An eternity of useless products to rot your skeevy little mind, forever!"
-- Mike the TV (Reboot)
bash # opens a new shell instance
some_command # exectutes some_command in the new shell instance
# you won't leave the new shell instance
# here you're still in the second shell instance
# do whatever you like
exit # now you're leaving the second shell instance
# here you're back in the first shell instance
There's really no need for those DOS "features".
Janis
You could write your command to a file, and use --rcfile to point to
it. But I'm having a hard time understanding why you want to do this;
most of the things I can imagine to do with this have better ways of
doing them. What's your goal here?
> My question is, is there a bash equivalent
> of the cmd.exe /k switch that can be used to execute a command and
> then remain open?
No. Probably because bash isn't the right tool for /that/ job.
Try
xterm -e "ps ; exec bash"
to get the equivalent of the CMD.EXE /k option.

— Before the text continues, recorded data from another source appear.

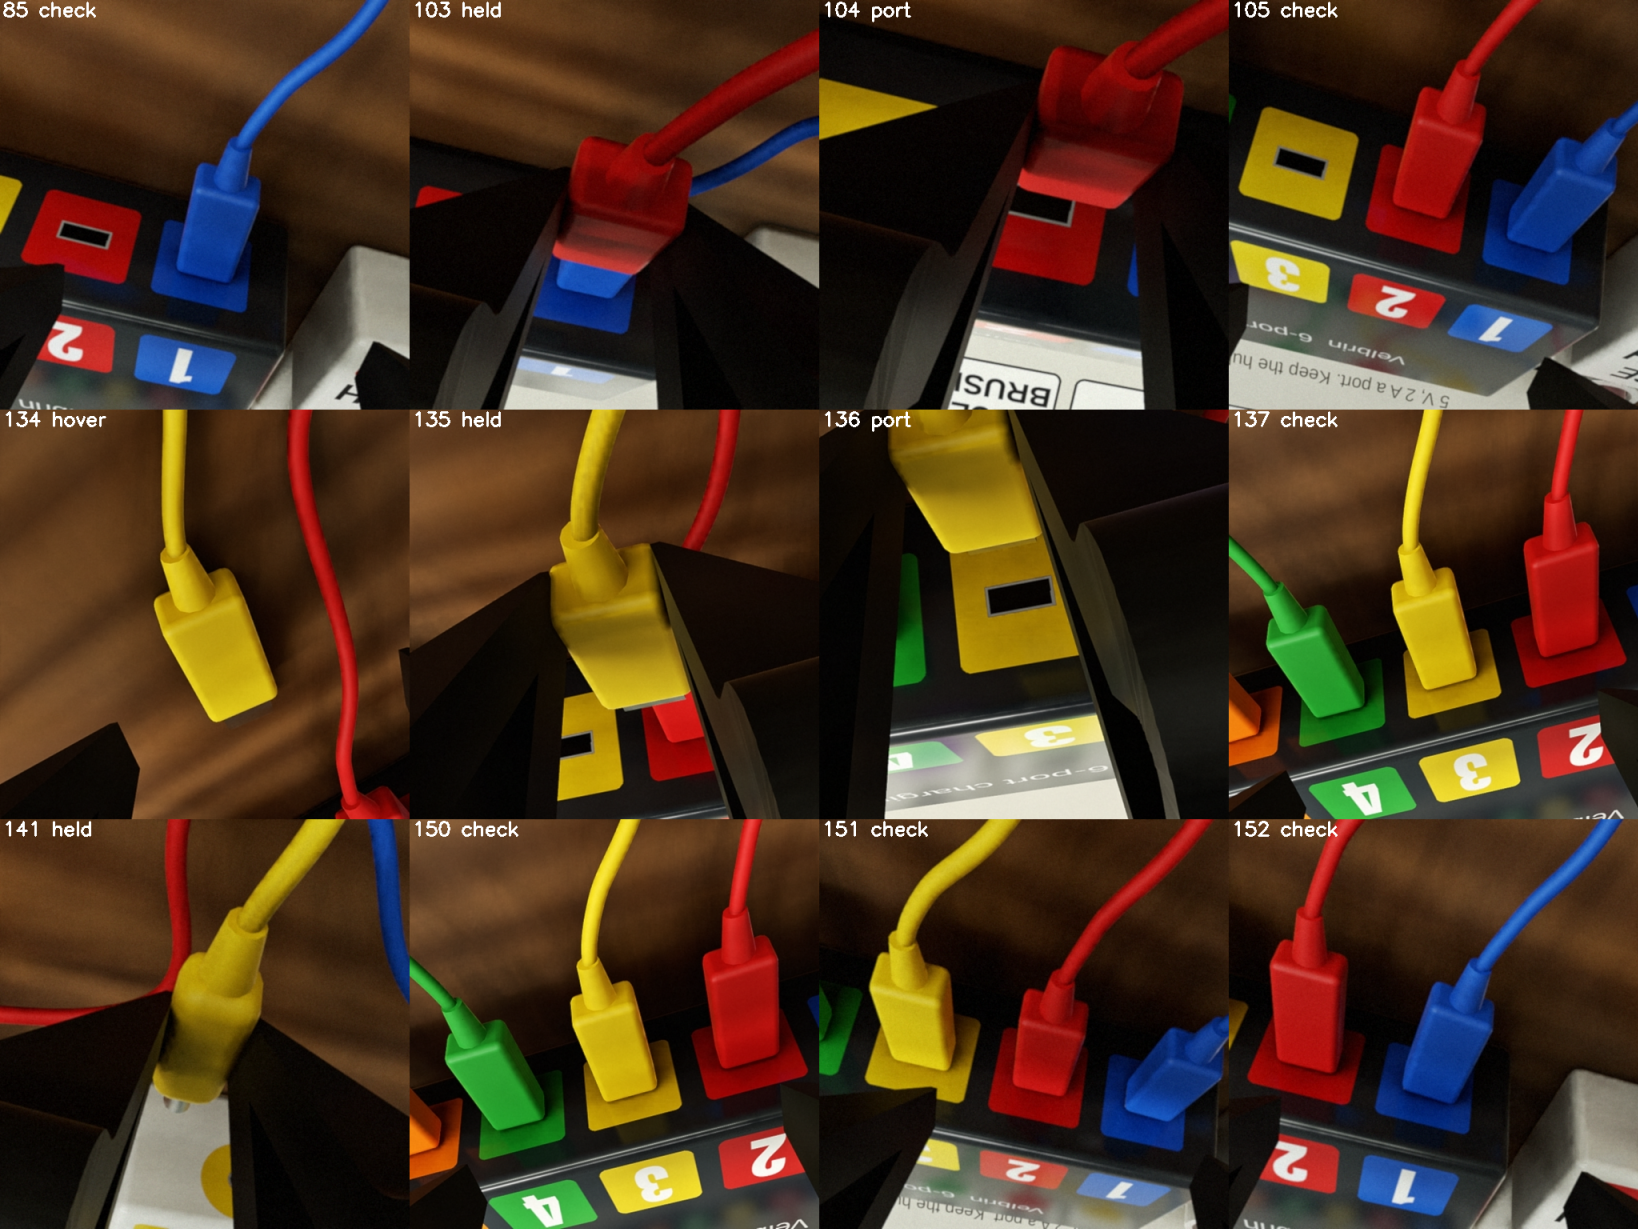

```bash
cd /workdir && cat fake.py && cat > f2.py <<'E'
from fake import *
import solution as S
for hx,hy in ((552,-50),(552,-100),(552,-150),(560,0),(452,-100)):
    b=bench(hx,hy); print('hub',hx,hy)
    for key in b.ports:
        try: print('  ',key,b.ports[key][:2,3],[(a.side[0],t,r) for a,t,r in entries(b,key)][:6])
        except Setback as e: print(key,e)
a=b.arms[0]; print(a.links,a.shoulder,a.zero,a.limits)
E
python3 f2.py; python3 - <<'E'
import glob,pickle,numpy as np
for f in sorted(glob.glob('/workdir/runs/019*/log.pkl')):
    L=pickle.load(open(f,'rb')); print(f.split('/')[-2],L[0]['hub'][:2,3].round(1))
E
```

Note that CMD.EXE opens a GUI text window, executes commands in it, and
closes it again; there is no direct equivalent to this in Unix, as bash
(and all other shell processors) are not GUI, and do not open windows for
themselves. OTOH, xterm /is/ GUI and /does/ open a text window in which you
can run commands, including the command to run a shell interpreter.
--
Lew Pitcher
Master Codewright & JOAT-in-training | Registered Linux User #112576
http://pitcher.digitalfreehold.ca/ | GPG public key available by request
---------- Slackware - Because I know what I'm doing. ------
> You could write your command to a file, and use --rcfile to point to
> it. But I'm having a hard time understanding why you want to do this;
> most of the things I can imagine to do with this have better ways of
> doing them. What's your goal here?
My guess would be that he wants to set up the shell in a special way.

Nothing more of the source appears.